“The rich aren’t like you and me,” wrote F. Scott Fitzgerald in “The Great Gatsby.”

That means that your usual approach to insurance sales may not be as effective with the very wealthy as it is with prospects of more modest means. Estate planning for the large estate has different considerations and tools but can easily increase your value to wealthy clients.

The usual topics of A-B trust planning–the need for a will, the wonders of an irrevocable life insurance trust and annual exclusion gifting–are not likely to capture the attention of the ultra-rich. What might is an arsenal of sophisticated planning topics.

The goals are to bring something new to the table and to discuss techniques that are advantageous and do not require related “cost recovery” or “liquidity funding” with life insurance. For many, prevailing themes include asset protection, discounted transfers of substantial assets and, perhaps most importantly, control from the grave.

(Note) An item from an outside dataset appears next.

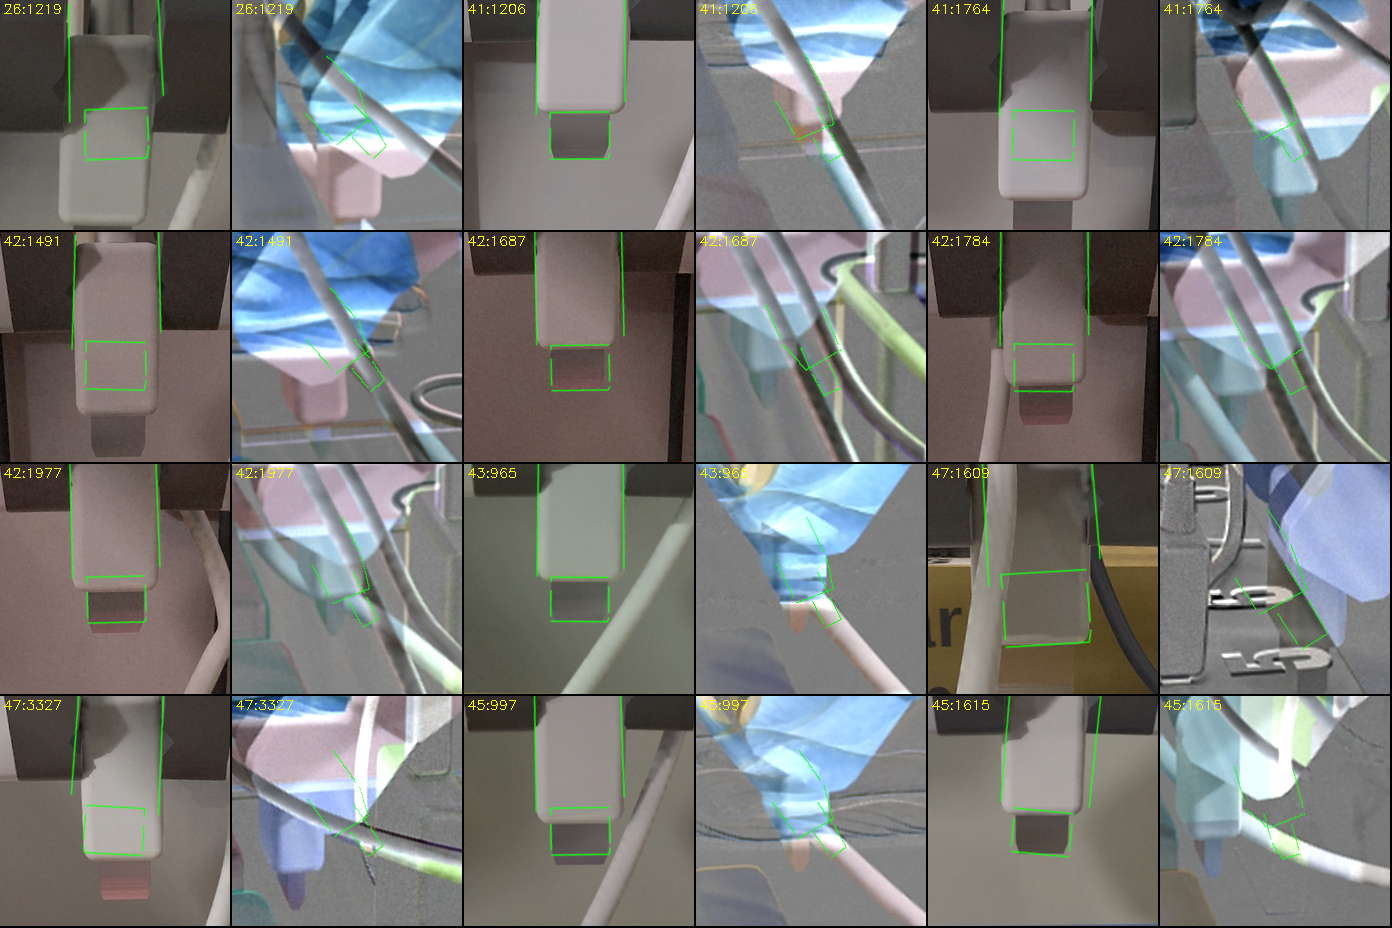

One very common tool among the mega-rich is the grantor retained annuity trust or GRAT. This estate freeze device allows the grantor to transfer assets to the next generation at a discount, take back fixed dollar annuity payments for a period certain and remove future growth of the asset from the estate.

Clients who prefer to sell an asset to a child rather than give it outright should consider a private annuity, which provides an income stream to the original owner for life. Since the payments stop at death, this contractual obligation has no value at that point; so nothing is included in the original owner’s estate. In addition, all future growth inures to the benefit of the buyer.

You also may want to discuss the private foundation with your clients. If so, be sure to point out the strict limitations placed on such entities.

Perhaps your prospect really needs a charitable remainder trust to avoid capital gains tax, take back an income stream and receive an income tax deduction. The CRT also allows individuals to liquidate an underperforming investment or diversify their portfolio, and do something nice for their favorite charity. It pays not to be a one-trick pony in the charitable giving market.

Trust planning is a popular topic among the very wealthy. There are numerous variations of trust planning that address particular concerns of your well-to-do clients.

A dynasty trust is used to provide funds for the grandchildren and the many generations that follow behind them. These trusts can last forever if established under the laws of states that have repealed the rule against perpetuities.

If you have worries about insurability at the older ages, insure the clients’ children for the benefit of the grandkids. Done properly, such trusts can avoid totally the generation-skipping transfer tax, which is currently at 47% and is in addition to any gift or estate taxes that may be due.

How about a situation in which a family has a child or grandchild with a disability? A special needs trust, funded with life insurance on your clients, can provide the funds to care for a child’s special needs for years to come. If drafted properly, it also can preserve any federal or state funds the child is entitled to.

The family incentive trust is another popular tool among the wealthy. This vehicle encourages and rewards children and grandchildren for doing good things with their lives. Again, life insurance on the grantors and trust beneficiaries can be used to perpetuate the long-term funding of the trust.

Asset protection trusts are also very common in this market. An irrevocable trust offers substantial protection from the creditors of the grantors and trust beneficiaries. Spendthrift provisions can be added to the trust to enhance the level of protection.

Asset protection discussions naturally lead to a consideration of what level of creditor protection is afforded life insurance cash values and/or death benefits in the client’s state.

One final tool for multigenerational planning is the family limited partnership. By placing an asset or a business in this vehicle, clients create opportunities for asset protection, estate freezing, discounted transfers and income shifting.

In addition, owning life insurance in a family limited partnership is an attractive alternative to the irrevocable life insurance trust, as greater flexibility is afforded and no gifting of premiums need occur. This eliminates Crummey powers, Crummey letters, and use of the gift tax annual or lifetime exclusions.

The rich want and need alternatives for estate planning that you may not be recommending currently. Just a little study and reading can enhance your value to wealthy clients and prospects and lead to much larger sales with little or no resistance from the clients’ other advisors.